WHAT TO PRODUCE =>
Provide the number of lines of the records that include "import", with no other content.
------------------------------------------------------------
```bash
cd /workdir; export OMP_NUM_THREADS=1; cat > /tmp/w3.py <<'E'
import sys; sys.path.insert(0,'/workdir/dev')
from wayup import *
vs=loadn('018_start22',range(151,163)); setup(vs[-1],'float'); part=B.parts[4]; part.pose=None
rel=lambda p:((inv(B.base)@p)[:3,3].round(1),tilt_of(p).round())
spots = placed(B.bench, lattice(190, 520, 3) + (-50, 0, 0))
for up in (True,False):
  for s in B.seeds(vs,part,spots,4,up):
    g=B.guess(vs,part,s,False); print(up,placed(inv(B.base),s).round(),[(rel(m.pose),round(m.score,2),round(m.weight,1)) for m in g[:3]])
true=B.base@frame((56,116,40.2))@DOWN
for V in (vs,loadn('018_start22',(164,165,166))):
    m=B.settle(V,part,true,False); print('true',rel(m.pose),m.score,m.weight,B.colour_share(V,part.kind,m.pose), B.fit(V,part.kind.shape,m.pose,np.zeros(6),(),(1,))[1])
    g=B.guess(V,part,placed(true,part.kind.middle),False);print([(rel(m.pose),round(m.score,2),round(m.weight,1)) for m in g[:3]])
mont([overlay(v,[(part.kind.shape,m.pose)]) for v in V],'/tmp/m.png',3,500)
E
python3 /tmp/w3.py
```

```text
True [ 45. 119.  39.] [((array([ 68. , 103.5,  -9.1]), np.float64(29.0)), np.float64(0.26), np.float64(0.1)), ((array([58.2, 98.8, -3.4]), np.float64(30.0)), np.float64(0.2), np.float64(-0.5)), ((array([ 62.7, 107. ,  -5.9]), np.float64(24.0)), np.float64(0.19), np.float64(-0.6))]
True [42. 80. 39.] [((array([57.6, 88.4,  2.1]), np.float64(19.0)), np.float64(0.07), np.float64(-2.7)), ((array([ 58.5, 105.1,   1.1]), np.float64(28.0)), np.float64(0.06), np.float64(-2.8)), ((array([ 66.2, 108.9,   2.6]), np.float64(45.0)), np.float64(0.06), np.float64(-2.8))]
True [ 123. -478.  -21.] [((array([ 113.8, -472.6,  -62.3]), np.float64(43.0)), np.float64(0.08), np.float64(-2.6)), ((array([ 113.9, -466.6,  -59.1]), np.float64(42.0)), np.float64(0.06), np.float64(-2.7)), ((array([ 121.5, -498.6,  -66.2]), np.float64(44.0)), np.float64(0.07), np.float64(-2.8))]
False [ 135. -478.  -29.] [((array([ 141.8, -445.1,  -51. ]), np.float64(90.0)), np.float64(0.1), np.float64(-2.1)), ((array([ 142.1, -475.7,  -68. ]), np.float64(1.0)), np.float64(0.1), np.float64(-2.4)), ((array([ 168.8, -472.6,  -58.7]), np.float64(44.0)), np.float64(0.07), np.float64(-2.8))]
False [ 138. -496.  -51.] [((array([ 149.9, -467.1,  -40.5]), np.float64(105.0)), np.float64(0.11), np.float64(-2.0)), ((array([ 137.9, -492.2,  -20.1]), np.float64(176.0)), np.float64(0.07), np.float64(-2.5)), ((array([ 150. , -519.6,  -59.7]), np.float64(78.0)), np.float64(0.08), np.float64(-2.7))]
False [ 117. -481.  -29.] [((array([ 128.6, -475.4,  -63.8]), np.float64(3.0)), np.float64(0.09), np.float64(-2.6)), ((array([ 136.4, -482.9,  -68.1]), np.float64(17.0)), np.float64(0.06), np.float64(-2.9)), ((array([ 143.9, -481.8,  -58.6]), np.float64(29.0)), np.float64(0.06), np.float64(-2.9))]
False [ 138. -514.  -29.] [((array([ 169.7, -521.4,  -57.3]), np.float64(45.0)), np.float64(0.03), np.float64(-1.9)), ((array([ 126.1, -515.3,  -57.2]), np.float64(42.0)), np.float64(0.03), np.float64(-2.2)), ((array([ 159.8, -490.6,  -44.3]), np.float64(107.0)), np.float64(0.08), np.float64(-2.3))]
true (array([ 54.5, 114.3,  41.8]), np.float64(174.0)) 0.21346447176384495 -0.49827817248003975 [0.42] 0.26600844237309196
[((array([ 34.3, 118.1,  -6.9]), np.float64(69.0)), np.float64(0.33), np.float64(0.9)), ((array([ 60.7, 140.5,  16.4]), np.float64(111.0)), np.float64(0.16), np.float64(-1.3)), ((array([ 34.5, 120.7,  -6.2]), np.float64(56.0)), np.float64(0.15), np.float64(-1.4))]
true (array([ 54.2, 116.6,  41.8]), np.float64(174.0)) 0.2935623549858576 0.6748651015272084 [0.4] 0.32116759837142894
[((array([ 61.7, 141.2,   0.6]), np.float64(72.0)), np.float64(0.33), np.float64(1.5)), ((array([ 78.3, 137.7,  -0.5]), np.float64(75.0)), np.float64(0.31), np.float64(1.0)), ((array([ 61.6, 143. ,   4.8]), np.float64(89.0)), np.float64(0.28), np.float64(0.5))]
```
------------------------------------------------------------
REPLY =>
2